29. The method of claim 20, including the step of providing a polyethylene terephthalate (PET), biaxially-oriented polyethylene terephthalate (boPET), polycarbonate, polyimide, polyether ether ketone (PEEK) or polystyrene thin film membrane.

30. The method of claim 20, including the step of fabricating a plurality of porous membranes, each separating a respective upper and lower reservoir, thereby forming a multi-well plate.

31. The method of claim 20, including the step of coating the membrane with collagen 1, fibronectin, laminin or other extracellular matrix.

32. The method of claim 20, including the step of forming the upper and lower reservoirs using injection-molded polystyrene, polycarbonate, polyethylene terephthalate (PET) or biaxially-oriented polyethylene terephthalate (boPET).

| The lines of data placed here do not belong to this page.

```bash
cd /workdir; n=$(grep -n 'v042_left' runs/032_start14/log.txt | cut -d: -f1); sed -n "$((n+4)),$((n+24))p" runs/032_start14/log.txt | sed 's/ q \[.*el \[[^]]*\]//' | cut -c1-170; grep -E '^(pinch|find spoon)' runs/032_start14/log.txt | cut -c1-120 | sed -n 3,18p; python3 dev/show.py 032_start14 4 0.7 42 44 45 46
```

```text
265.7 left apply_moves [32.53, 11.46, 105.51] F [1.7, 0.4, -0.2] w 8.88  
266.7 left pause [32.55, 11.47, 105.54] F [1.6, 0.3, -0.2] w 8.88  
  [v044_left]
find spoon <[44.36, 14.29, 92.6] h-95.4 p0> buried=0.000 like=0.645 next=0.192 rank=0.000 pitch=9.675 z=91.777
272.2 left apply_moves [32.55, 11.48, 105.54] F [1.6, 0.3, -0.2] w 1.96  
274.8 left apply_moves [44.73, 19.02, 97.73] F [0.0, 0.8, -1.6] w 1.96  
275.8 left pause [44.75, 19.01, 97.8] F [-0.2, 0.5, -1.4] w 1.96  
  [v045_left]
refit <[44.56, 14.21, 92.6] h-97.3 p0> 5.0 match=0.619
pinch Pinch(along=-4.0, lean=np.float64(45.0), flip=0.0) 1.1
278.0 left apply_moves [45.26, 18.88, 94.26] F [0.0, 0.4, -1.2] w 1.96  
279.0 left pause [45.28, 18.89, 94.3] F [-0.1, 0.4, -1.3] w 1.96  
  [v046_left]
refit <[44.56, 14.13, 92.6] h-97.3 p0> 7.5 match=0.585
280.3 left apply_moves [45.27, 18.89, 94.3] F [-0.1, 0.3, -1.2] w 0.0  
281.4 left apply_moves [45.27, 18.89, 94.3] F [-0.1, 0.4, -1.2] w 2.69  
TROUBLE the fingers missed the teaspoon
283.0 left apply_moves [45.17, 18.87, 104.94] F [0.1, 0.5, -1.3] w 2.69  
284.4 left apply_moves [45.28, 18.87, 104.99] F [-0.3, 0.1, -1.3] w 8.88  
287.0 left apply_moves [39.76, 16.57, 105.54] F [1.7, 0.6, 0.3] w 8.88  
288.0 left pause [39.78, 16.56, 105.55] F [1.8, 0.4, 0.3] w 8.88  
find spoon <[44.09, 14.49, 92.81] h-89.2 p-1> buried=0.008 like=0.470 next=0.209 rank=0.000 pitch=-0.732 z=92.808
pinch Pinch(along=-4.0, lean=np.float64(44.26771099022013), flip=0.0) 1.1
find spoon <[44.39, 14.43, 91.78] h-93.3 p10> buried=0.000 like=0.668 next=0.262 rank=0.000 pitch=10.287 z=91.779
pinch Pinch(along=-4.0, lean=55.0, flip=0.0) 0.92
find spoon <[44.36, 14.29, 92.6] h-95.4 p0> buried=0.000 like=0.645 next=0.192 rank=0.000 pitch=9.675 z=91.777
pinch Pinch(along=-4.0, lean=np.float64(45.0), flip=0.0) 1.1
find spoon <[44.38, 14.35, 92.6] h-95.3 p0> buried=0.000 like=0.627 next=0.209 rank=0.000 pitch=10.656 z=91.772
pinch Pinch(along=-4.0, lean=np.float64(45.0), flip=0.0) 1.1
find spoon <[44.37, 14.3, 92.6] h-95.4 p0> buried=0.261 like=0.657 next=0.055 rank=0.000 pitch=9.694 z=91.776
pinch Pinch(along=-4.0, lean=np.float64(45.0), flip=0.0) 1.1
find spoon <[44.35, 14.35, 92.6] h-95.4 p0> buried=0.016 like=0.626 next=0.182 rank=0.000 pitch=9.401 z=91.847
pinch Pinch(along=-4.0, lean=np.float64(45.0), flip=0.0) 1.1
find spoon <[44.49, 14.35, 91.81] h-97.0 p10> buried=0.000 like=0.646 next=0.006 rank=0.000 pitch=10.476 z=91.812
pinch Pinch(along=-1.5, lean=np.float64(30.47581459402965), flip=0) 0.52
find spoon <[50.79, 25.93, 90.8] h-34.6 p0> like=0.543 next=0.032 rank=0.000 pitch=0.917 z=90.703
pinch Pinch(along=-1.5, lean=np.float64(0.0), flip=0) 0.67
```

33. The method of claim 20, including the step of ultrasonically welding or chemically bonding the porous membrane to the upper or lower reservoir.

34. The method of claim 20, including the step of laser welding or laser mask welding the porous membrane to the upper or lower reservoir.

35. The method of claim 20, including the step of attaching the membrane to the bottom surface of the top reservoir, thereby forming a removable insert that fits inside the bottom reservoir.

36. The method of claim 20, including the step of optimizing the pore diameter, pore locations and timing of data acquisition in order to reduce artifacts associated with a transient diffusion gradient in chemotaxis or chemo-invasion assays.